From Ad-Hoc Abuse to Enterprise Pseudo-Streaming – A STAR Story
| STAR | Narrative (Gap-Free) | Critic’s Question & Reasoning (Why the Requirement Exists) |
|---|---|---|
| SITUATION |
Business context – Internal analytics team needed real-time visibility into high-volume operational data via self-service dashboards. Initial contract – “≤ 2-day window, ≤ 1 000 rows” → sub-second REST GET. Reality – Users began POST-ing custom filters (dimensions, regex patterns, time-range up to 90 days). Pain point – Queries took 30–180 s → dashboard gateway timeout (60 s) → blank screens. |
Q1: Why allow custom filters at all? A: Flexibility was a hard stakeholder requirement from Day-1: business wanted “self-service” without ticket-based schema changes. Q2: SQL injection risk? A: We never concatenated user input. All filters parsed into a safe AST → translated to search engine DSL. 100 % unit test coverage + external pentest. Q3: Why did abuse explode? A: Early wins → viral adoption → 50 % of analysts using API in 2 weeks. Feature creep became a formal requirement – leadership mandated “no restrictions” to preserve velocity. |
| TASK |
|
Q4: Why not just increase timeout to 300 s? A: Dashboard platform hard-coded 60 s gateway + UX degrades > 5 s wait. Q5: Why not cache everything?
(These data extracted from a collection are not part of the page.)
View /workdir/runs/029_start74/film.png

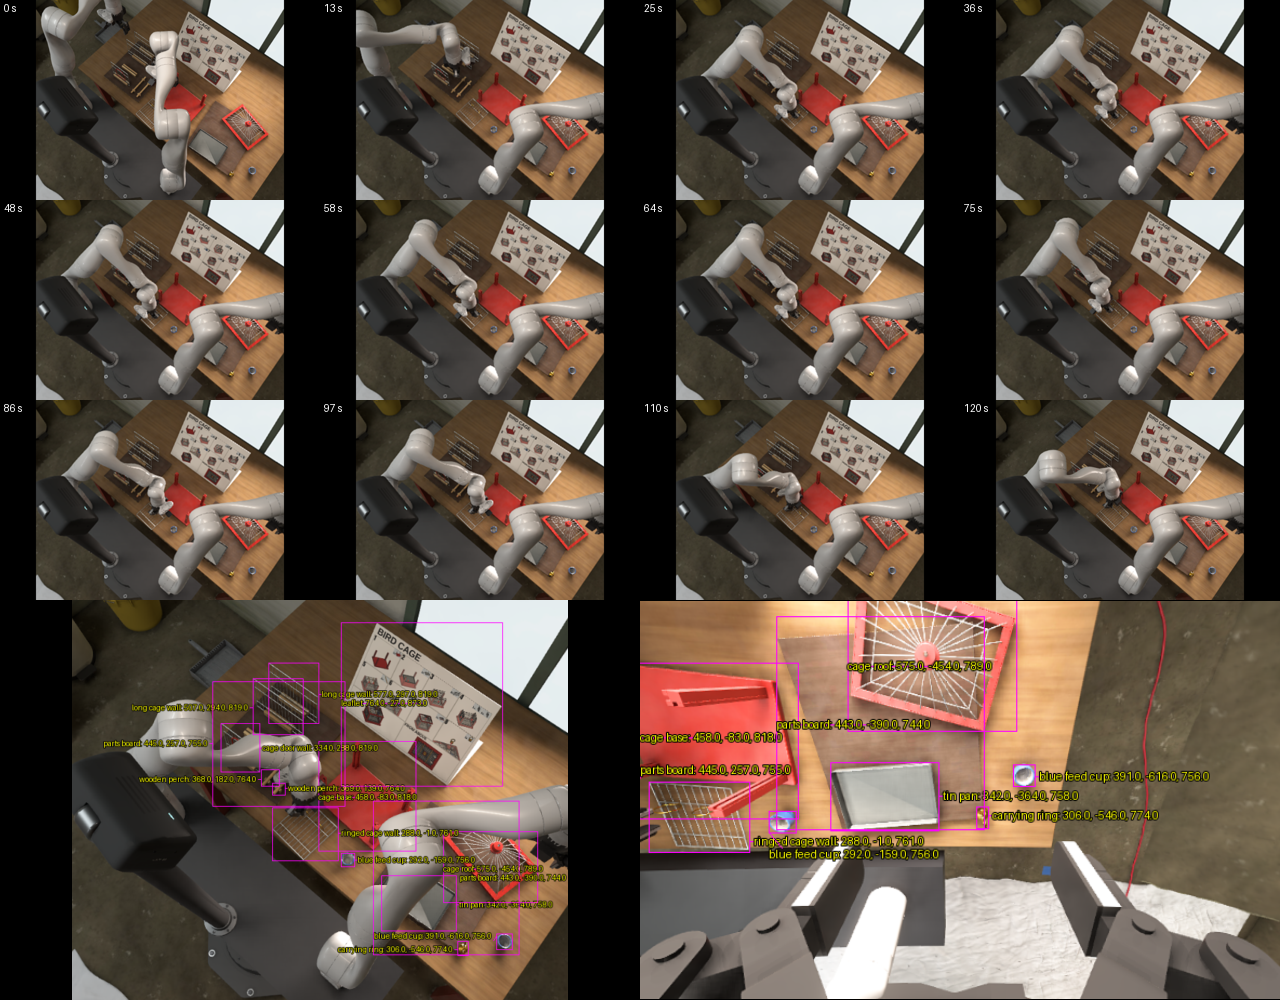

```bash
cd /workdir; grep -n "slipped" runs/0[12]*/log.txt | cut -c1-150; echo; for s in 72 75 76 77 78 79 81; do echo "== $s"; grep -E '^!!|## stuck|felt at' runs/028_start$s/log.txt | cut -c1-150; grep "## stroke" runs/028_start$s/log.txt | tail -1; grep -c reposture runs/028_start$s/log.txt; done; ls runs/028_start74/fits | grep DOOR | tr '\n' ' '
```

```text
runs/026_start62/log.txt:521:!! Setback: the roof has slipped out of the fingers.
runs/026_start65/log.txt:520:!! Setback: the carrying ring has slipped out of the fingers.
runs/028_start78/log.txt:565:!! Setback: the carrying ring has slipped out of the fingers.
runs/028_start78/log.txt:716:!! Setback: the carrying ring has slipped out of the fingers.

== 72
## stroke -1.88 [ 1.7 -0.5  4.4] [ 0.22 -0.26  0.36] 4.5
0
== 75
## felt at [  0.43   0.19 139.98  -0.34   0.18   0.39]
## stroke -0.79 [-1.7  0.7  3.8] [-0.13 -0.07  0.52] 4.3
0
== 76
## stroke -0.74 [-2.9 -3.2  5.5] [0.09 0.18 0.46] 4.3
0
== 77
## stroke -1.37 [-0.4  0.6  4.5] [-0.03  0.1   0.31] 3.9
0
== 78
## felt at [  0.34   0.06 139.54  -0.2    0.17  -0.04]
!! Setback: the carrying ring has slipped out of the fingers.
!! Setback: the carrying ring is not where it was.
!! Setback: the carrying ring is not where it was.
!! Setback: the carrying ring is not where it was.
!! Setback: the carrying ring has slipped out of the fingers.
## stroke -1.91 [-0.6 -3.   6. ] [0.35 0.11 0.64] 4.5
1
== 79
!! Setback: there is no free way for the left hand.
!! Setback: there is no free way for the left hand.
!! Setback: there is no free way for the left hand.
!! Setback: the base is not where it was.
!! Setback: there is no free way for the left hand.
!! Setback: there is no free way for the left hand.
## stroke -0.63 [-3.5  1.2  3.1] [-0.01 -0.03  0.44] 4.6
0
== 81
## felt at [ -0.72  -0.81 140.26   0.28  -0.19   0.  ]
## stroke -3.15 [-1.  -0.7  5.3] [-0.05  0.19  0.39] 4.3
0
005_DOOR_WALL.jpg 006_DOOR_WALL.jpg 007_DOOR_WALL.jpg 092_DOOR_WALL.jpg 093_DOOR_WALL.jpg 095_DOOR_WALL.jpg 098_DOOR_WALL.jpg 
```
A: 90 % of queries were unique (different regex/time-range). Cache hit < 5 %. |
| ACTION |
Step 1 – Input validation & job creation • POST → 202 Accepted + jobId + offset (round-robin from fixed pool of 1 000 offsets).• Filter AST → query fingerprint (SHA-256) → deduplication cache (Redis, 5 min TTL). • Identical fingerprints → reuse same offset (instant share). Step 2 – Backend micro-batches • Worker executes in 10-row chunks → JSON → Kafka ResultTopic at assigned offset.• Each message: jobId, chunkSeq, isLast.Step 3 – Consumer experience • Dashboard connector polls from offset (or uses reactive client). • First chunk arrives in median 1.1 s. Step 4 – Governance • Offset TTL = 5 min → auto-cleanup consumer → log compaction → offset returned to pool. • Audit log: jobId, fingerprint, user, offset, row count.Step 5 – POC & rollout • 3-day POC: 100 concurrent 90 s queries → 100 % success. • Load test: 2 500 concurrent users → CPU < 70 %, no socket exhaustion. • Security sign-off: verified no injection path. |
Q6: Why manual offset pool instead of consumer groups? A: Consumer groups require unique group.id per dashboard instance → dashboard engine cannot coordinate. Fixed offset pool gives deterministic URL ( offset=42) embeddable in config.Q7: Why 10-row chunks? A: Balances Kafka throughput (≤ 1 ms per message) and UI rendering (10 rows = one screen page). Q8: Why 5 min TTL? A: 95th percentile query finishes in 110 s; 5 min covers stragglers + network retries. Q9: Why not Server-Sent Events (SSE)? A: SSE = one TCP socket per dashboard → 2 000 dashboards = 2 000 sockets → kernel EPOLL exhaustion. Kafka moves load to brokers. |
| RESULT |
|
Q10: Any regression? A: None. Added SLA dashboard showing chunk latency distribution – used in quarterly reviews. Q11: User abuse still possible? A: Rate-limited to 1 job/5 s per user + max 500 k rows per job → enforced in API gateway. |
One-Liner for Resume / Interview
“Converted an abused ad-hoc REST API into a Kafka-mediated pseudo-streaming platform that scaled 12×, eliminated timeouts, and turned analyst flexibility into a governed enterprise feature – all while keeping HTTP stateless and injection-free.”
Turn a blocking API into an event-driven firehose by letting Kafka do the “streaming” while the HTTP tier stays stateless.
Generic, company-agnostic, and ready for your engineering blog. Copy, paste, publish.